Plusieurs passagers que j’y trouvai, ayant su, à la table commune, que je voyageais pour mon plaisir (car ce fut là ma réponse à leurs questions), m’offrirent de m’accompagner dans les différents endroits où la curiosité pourrait m’attirer ; je les refusai tous, sans exception, dans la crainte de prendre avec eux des engagements que, sans goût ni penchant, mais seulement par habitude, j’aurais peut-être eu la faiblesse de tenir ; la meilleure raison que je puisse donner de mes refus, c’est que j’avais jeté mes vues sur un sujet intéressant dont je voulais faire mon profit.

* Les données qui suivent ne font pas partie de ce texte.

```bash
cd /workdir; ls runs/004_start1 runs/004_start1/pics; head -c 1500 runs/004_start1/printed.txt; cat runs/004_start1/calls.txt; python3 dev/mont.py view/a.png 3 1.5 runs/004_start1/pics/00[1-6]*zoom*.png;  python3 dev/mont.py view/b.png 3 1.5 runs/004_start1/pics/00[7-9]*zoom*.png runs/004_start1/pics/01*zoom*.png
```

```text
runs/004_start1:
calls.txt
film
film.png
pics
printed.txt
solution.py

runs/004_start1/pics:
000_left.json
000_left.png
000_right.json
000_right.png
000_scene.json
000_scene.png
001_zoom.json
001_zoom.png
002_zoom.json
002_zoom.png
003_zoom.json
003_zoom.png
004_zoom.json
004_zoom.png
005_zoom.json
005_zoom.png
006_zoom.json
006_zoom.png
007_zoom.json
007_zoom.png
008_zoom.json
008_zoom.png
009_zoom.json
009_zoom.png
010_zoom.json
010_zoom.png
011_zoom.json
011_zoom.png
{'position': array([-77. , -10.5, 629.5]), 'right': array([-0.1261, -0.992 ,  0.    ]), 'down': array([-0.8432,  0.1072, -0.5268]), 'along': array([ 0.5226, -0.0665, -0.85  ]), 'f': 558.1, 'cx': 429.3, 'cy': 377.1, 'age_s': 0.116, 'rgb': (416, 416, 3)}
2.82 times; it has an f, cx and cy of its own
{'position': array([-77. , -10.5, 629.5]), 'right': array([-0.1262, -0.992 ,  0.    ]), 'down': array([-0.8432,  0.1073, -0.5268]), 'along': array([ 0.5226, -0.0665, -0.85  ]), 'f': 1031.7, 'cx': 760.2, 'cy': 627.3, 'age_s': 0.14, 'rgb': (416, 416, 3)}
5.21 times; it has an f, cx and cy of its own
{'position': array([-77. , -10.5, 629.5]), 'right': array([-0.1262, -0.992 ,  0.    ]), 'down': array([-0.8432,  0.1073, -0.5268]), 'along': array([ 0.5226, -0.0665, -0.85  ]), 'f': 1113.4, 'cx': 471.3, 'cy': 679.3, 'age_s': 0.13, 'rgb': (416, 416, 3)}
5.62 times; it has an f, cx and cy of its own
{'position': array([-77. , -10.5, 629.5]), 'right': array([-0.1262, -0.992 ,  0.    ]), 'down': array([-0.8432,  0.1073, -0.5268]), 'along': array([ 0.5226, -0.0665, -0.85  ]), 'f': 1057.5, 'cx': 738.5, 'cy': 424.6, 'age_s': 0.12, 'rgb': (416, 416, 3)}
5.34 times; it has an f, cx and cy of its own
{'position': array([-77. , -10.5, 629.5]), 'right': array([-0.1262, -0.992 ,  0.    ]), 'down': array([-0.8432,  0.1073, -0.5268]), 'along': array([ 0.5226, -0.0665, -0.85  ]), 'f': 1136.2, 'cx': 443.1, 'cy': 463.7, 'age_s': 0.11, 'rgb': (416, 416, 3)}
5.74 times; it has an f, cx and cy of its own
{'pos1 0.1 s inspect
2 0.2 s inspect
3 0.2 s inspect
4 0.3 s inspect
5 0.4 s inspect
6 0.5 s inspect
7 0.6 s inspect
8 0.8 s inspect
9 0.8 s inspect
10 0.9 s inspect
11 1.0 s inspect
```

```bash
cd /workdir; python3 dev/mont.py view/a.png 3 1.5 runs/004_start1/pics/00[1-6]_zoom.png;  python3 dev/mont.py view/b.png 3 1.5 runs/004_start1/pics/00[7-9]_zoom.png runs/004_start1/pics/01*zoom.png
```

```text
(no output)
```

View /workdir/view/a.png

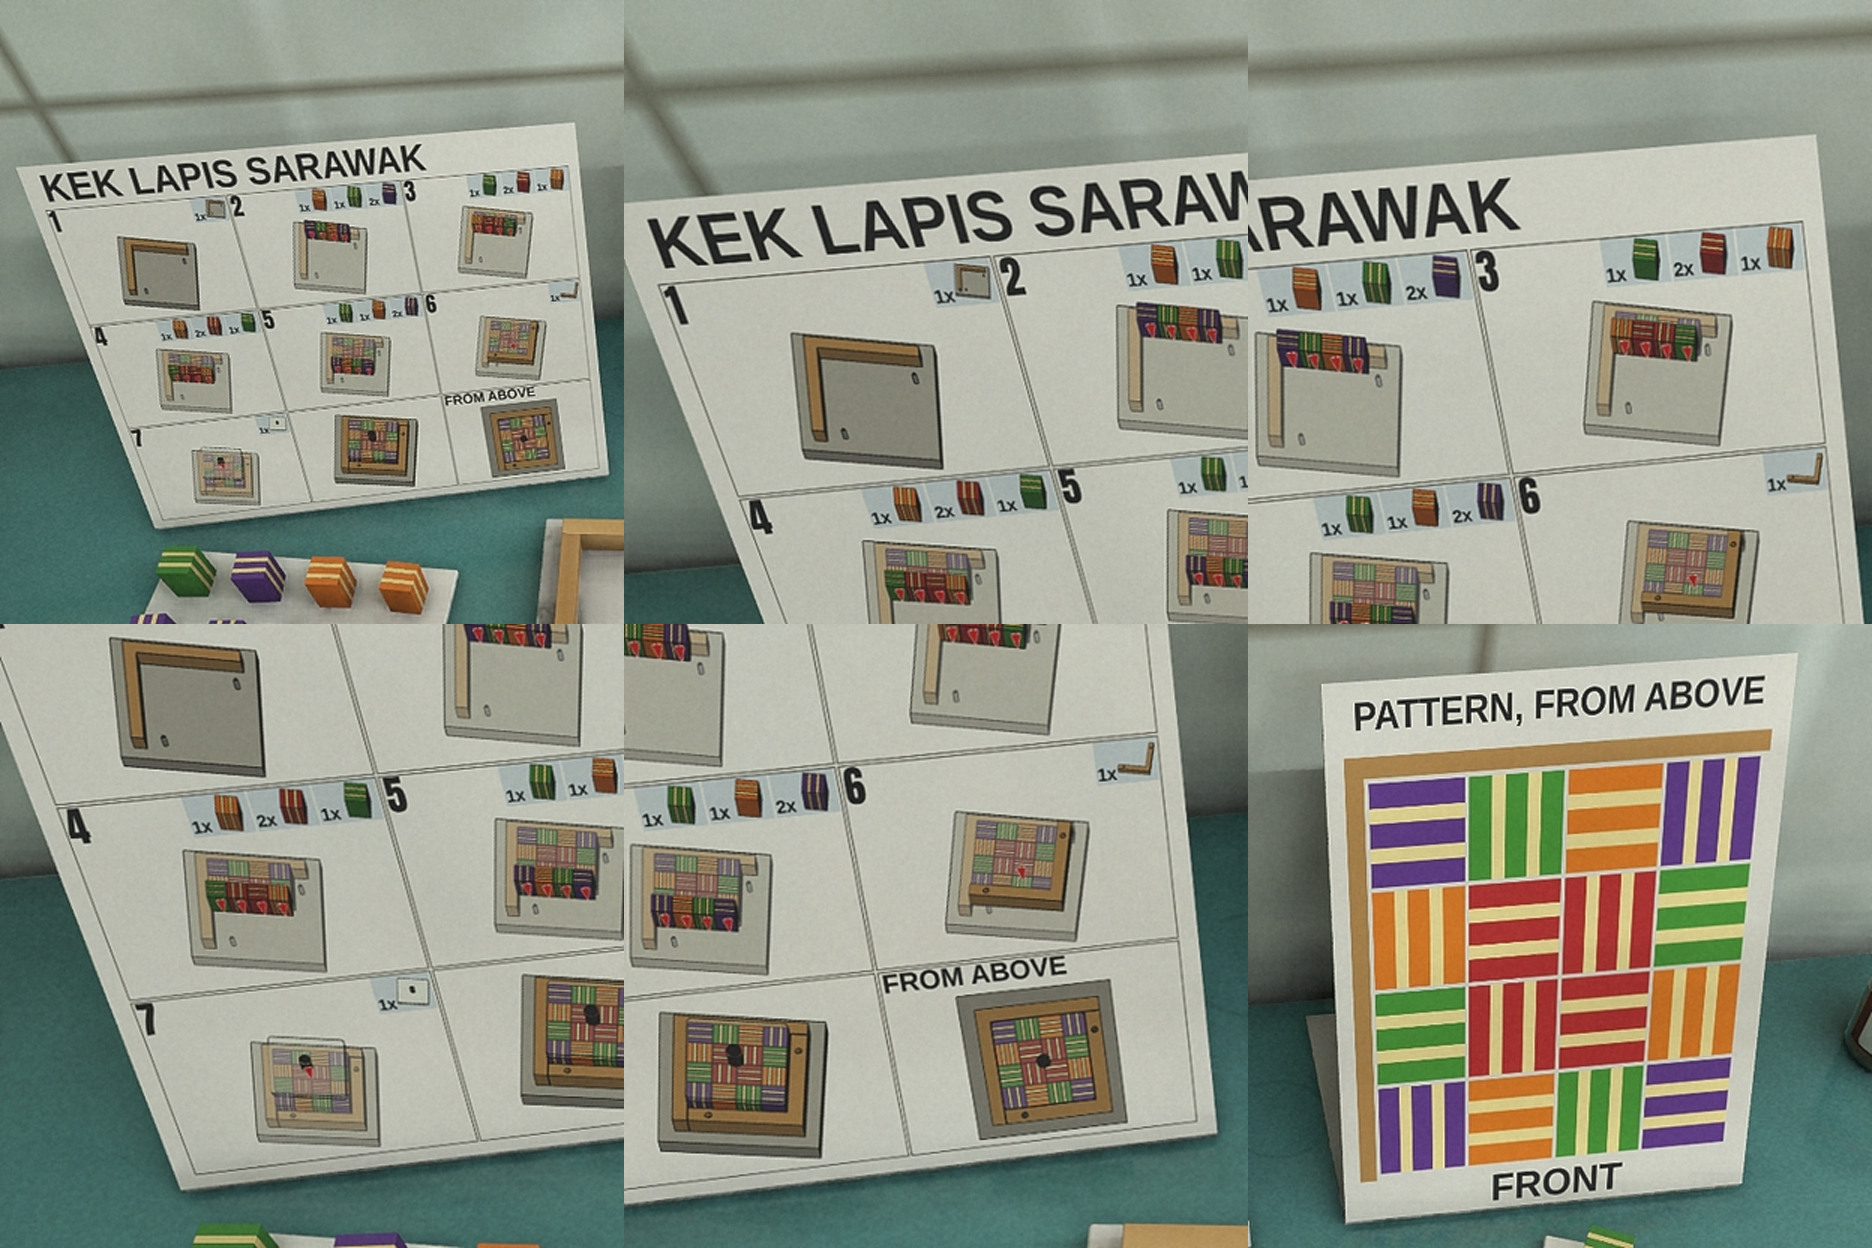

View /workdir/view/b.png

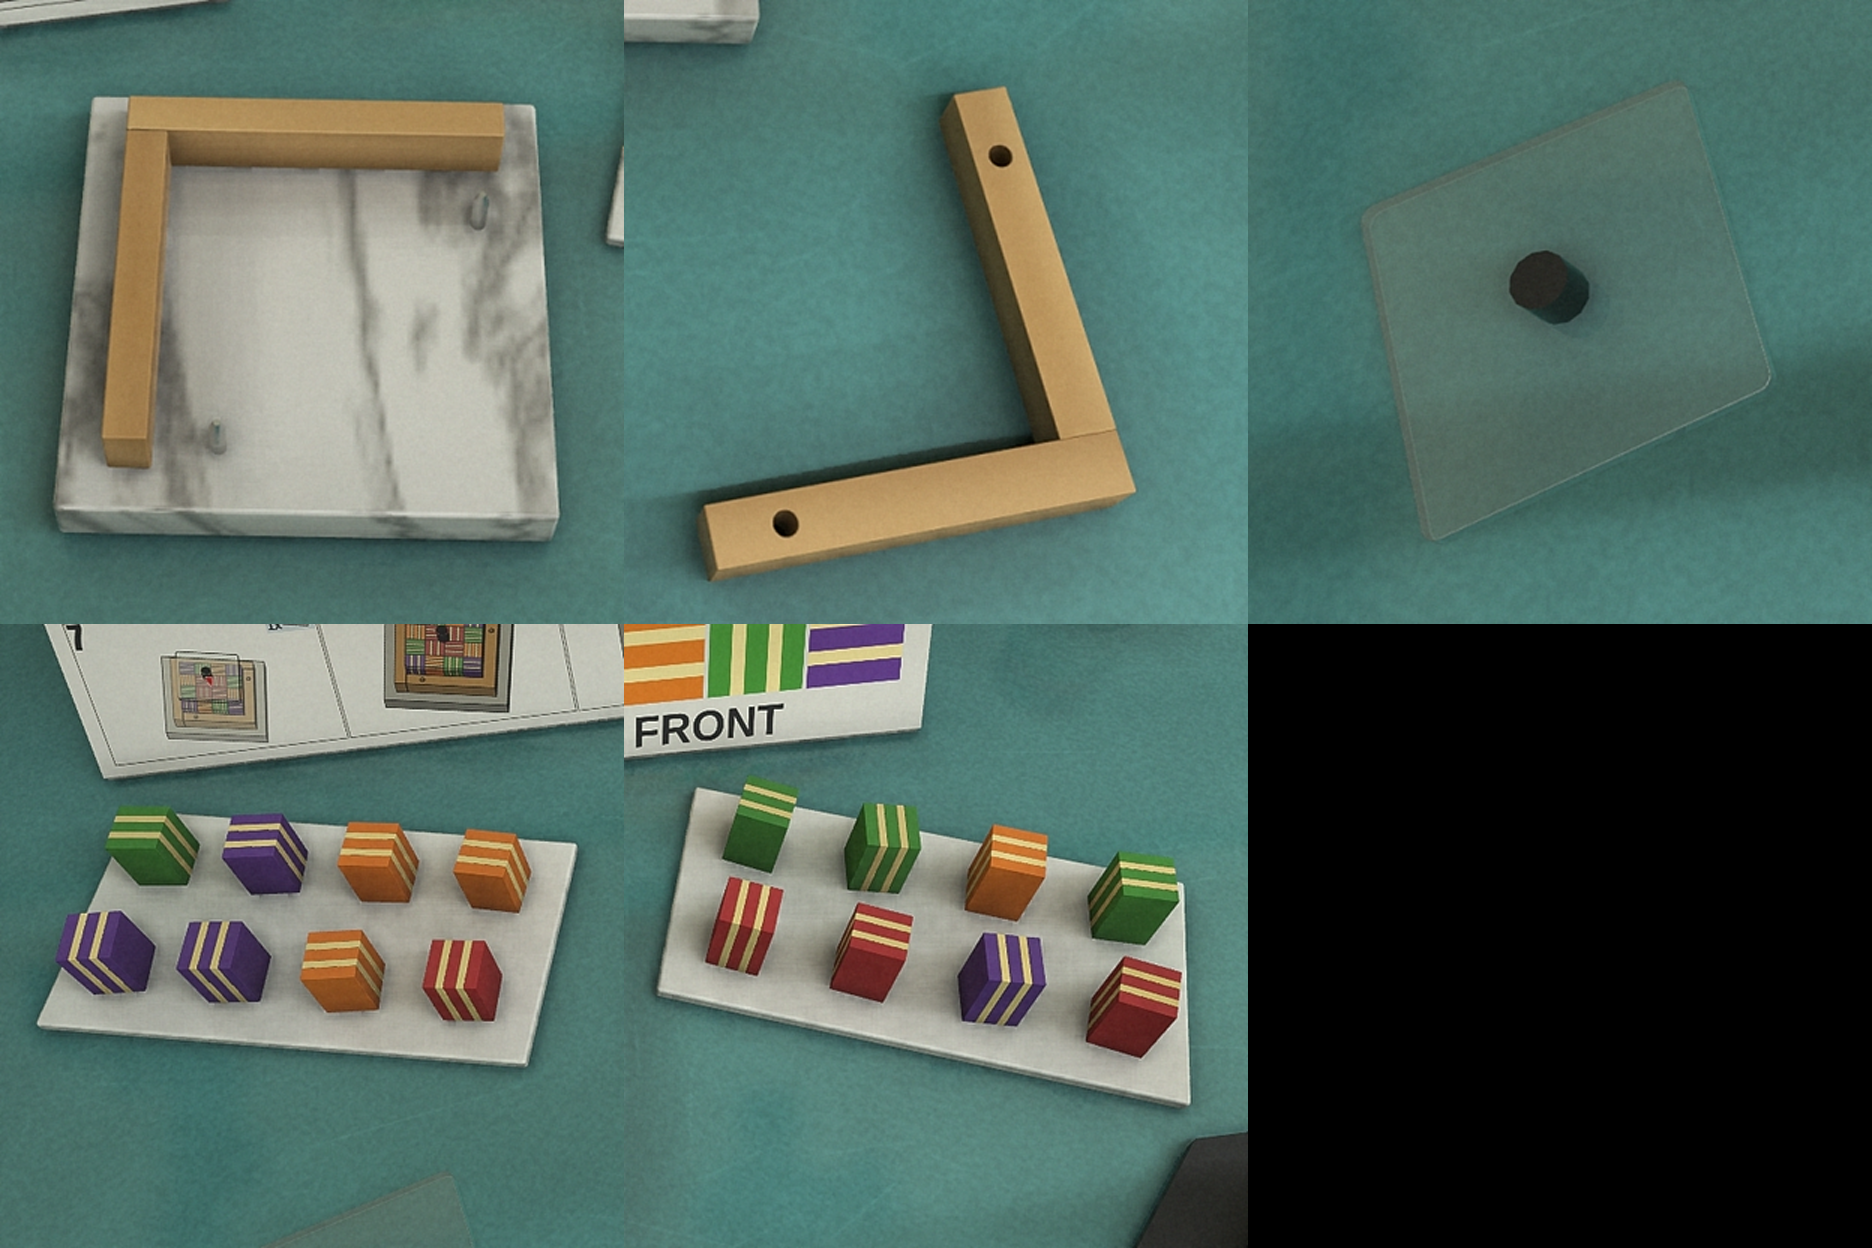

Le fils de la maison où j’étais logée était un enfant de quinze ans, grand pour son âge, et beau comme un ange. Dès que je le vis, je crus trouver dans ses traits une ressemblance parfaite avec ceux de mon malheureux Georges. Cette conformité me fit naître des idées voluptueuses que je brûlai de satisfaire ; c’était un bonheur pour moi de ressaisir l’image de l’amant adoré, qui m’avait été ravi d’une manière si cruelle ; et je me sentais disposée à tout sacrifier, à tout mettre en usage, pour rendre à mon imagination, séduite par cet aimable prestige, les jouissances enlevées au cœur le plus passionné.